The foregoing description of the preferred embodiment of the present invention has been presented for the purpose of illustration and description. It is not intended to be exhaustive or to limit the invention to the precise form disclosed, and modifications and variations are possible in light of the above teachings or may be acquired from practice of the invention. It is intended that the scope of the invention be defined by the claims appended hereto and their equivalents.

Claims

1. A variable valve lift mechanism for an engine, comprising:

a rocker arm for transmitting a cam movement to a stem end of a valve;

a rotating axle movement means for moving a rotating axle of said rocker arm on a moving plane which is a plane perpendicular to said rotating axle of said rocker arm; and

a restricting means for restricting said rocker arm to prohibit the rocker arm from moving along a longitudinal direction of said rocker,

wherein said rotating axle movement means comprises;

a sliding arm supported by said rocker arm so as to linearly slide on said moving plane along said longitudinal direction of said rocker arm;

a moveable shaft rotatably supported by said sliding arm to function as a rotating axle of said rocker arm; and

a sliding means for linearly sliding said moveable shaft along said longitudinal direction of said rocker arm and, wherein said sliding arm comprises:

a cam side protruder integrally formed at said rocker arm toward said cam; and

a valve side protruder integrally formed at said rocker arm toward said valve.

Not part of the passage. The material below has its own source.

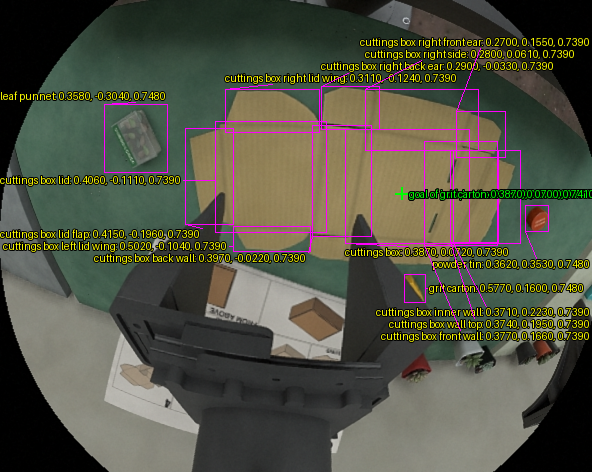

2. The mechanism as defined in claim 1, wherein said restricting means comprises:

a roller rotatably secured at said cam side protruder to contact said cam; and

a roller guide for guiding said roller to linearly move to a direction perpendicular to said longitudinal direction of said rocker arm.

3. The mechanism as defined in claim 2, wherein said roller guide has a plurality of guide rollers for reducing friction created by said roller when said roller is contacted by said guide rollers.

4. The mechanism as defined in claim 1, wherein said sliding means comprises:

a hitching pin protruding along an axial direction of said moveable shaft;

a cam plate with an oval hole for said hitching pin to linearly slide therein;

a motor for rotating said cam plate so that said hitching pin inserted into the oval hole can linearly move along said longitudinal direction of said rocker arm; and

a controller for controlling said motor in response to an operating condition of an engine.

5. The mechanism as defined in claim 1, wherein said movable shaft further comprises a guide shaft that is disposed within said movable shaft and mounted parallel with said sliding arm to guide any movement of said moveable shaft.